DO I NEED AN UMBRELLA?

Have you ever asked your Google assistant “Hey Google!! Is it going to rain today?”

It immediately gives you the weather report based on the data given by the meteorological department of the government which is responsible for weather forecast in your location. But this going to change in the future;

Think about Google answering your same question based on the results of Google DeepMind with more accuracy than just the results of the meteorological department; Think of going out of the house without an umbrella on a rainy day; To add to our woes, on certain days, even the weather forecasts have failed us horribly in anticipating the likelihood of rain.

There’s going to be a more accurate solution to this problem in the coming future

Google’s DeepMind scientists have created an artificial intelligence-based forecasting system that can predict the chance of rain in the next two hours more precisely than existing methods.

The system learned how to identify common patterns of rainfall, using UK radar maps from 2016 to 2018, was tested on maps from 2019, and found, by 50 Met Office meteorologists, to be accurate in 89% of cases.

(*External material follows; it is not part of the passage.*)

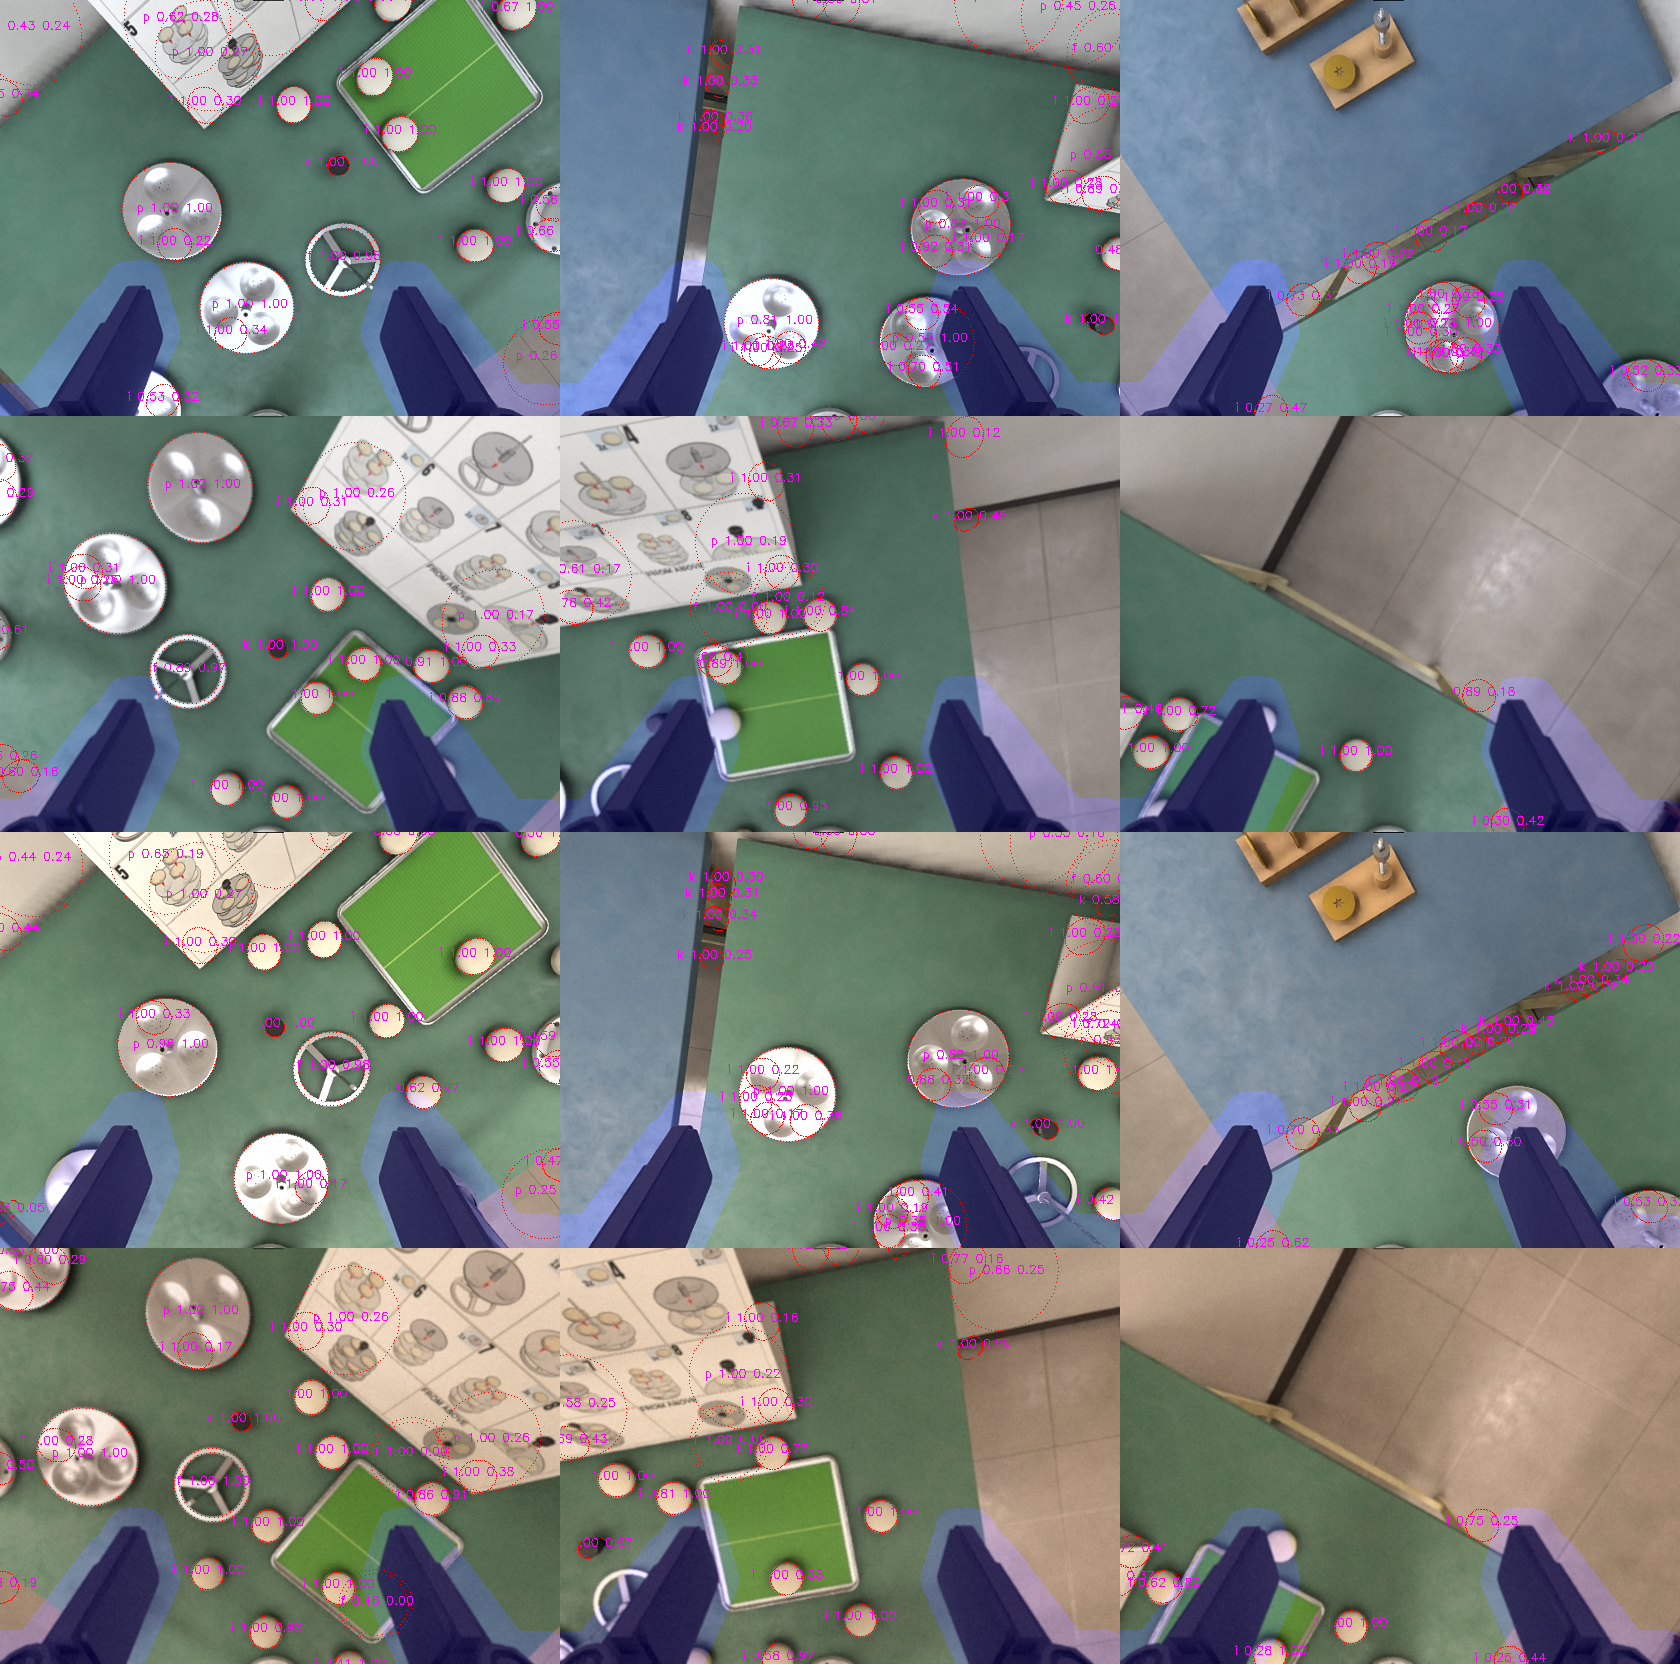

The weather predictions are driven by powerful numerical weather prediction (NWP) systems. By solving physical equations, NWPs provide essential planet-scale predictions several days ahead. However, they struggle to generate high-resolution predictions for short lead times under two hours. Nowcasting fills the performance gap in this crucial time interval.

Nowcasting is essential for sectors like water management, agriculture, aviation, emergency planning, and outdoor events. Advances in weather sensing have made high-resolution radar data–which measures the amount of precipitation at ground level–available at high frequency (e.g., every 5 mins at 1 km resolution). This combination of a crucial area where existing methods struggle, and the availability of high-quality data provides the opportunity for machine learning to make its contributions to nowcasting.

The research, published in the journal Nature, found: “Meteorologists significantly preferred the [AI] approach to competing methods.”

DeepMind senior scientist Shakir Mohamed said: “It’s very early days but this trial shows that AI could be a powerful tool, enabling forecasters to spend less time trawling through ever-growing piles of prediction data and instead focus on better understanding the implications of their forecasts.

“This will be integral for mitigating the adverse effects of climate change today, supporting adaptation to changing weather patterns and potentially saving lives.”